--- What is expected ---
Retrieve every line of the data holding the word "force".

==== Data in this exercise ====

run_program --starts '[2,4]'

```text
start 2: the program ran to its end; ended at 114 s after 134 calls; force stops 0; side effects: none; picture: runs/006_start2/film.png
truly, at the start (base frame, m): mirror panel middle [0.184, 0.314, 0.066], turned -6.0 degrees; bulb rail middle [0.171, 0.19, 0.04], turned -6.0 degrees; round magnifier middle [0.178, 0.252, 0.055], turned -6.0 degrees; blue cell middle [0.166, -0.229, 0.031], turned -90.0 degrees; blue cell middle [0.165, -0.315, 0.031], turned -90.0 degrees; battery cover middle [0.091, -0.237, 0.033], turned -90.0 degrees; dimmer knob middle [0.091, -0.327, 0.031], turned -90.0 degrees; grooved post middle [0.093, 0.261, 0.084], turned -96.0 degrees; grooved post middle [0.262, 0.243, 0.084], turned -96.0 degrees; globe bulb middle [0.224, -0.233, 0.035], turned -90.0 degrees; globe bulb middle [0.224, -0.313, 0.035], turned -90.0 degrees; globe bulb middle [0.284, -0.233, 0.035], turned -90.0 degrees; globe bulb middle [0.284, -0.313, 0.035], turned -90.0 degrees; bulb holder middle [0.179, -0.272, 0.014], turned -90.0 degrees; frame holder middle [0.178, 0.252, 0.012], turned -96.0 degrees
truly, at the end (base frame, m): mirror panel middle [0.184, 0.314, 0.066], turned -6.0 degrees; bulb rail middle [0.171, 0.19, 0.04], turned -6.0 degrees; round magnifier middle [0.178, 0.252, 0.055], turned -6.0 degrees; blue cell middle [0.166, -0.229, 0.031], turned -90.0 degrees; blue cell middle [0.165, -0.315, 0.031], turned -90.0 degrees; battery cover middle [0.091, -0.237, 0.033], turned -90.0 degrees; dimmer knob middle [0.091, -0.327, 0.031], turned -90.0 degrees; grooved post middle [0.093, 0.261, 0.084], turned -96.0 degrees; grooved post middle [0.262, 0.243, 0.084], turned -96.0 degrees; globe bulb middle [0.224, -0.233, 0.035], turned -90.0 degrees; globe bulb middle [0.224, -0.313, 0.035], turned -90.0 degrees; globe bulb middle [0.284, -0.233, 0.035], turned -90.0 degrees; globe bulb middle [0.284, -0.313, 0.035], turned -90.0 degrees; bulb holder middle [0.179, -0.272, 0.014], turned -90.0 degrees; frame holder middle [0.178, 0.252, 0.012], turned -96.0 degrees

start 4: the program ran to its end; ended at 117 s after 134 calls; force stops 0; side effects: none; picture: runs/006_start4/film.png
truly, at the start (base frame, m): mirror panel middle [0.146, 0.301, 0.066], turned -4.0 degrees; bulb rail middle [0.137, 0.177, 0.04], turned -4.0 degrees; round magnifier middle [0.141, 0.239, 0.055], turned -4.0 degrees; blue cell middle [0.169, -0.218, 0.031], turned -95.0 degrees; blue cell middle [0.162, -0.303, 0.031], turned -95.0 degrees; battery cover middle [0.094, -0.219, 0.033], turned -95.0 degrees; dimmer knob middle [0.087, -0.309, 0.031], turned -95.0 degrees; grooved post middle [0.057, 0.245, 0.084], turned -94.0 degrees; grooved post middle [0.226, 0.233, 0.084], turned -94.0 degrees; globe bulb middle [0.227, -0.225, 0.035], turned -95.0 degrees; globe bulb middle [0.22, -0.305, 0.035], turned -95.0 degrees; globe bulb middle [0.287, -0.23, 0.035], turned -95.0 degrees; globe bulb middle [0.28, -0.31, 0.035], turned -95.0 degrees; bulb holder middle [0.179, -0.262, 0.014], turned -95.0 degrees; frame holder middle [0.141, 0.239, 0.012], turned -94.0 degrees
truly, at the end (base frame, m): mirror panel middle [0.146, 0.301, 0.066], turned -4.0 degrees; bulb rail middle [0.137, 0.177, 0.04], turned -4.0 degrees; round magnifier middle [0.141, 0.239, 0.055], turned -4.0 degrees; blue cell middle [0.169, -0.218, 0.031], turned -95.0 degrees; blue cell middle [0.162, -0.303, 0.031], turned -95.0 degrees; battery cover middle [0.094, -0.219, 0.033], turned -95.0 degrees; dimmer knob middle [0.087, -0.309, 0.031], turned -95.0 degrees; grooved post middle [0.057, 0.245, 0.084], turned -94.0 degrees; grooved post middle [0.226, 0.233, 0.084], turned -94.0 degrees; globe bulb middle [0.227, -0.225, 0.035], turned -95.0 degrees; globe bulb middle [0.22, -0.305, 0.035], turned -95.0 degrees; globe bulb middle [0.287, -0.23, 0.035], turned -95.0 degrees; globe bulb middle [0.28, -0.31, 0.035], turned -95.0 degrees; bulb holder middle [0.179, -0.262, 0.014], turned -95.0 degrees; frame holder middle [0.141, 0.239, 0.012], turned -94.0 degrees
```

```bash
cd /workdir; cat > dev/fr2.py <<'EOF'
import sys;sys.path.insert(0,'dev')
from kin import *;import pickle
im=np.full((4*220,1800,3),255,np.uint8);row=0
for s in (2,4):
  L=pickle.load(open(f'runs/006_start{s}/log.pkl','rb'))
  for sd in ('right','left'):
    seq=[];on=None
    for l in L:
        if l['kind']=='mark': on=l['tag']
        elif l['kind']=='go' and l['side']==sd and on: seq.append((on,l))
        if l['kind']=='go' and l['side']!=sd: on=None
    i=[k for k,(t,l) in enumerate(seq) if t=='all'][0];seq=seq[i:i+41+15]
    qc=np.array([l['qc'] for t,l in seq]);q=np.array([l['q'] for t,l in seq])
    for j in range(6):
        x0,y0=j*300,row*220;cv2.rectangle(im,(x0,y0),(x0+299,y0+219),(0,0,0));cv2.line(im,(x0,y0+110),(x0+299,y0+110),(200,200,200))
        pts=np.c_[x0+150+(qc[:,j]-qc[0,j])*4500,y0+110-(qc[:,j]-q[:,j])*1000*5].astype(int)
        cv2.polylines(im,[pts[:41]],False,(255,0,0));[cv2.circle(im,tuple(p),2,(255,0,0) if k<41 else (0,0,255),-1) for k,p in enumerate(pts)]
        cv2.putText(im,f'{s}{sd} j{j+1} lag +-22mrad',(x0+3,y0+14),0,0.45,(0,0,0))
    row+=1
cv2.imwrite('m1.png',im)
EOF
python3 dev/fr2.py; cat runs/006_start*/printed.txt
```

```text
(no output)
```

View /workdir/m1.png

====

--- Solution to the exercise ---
start 2: the program ran to its end; ended at 114 s after 134 calls; force stops 0; side effects: none; picture: runs/006_start2/film.png
start 4: the program ran to its end; ended at 117 s after 134 calls; force stops 0; side effects: none; picture: runs/006_start4/film.png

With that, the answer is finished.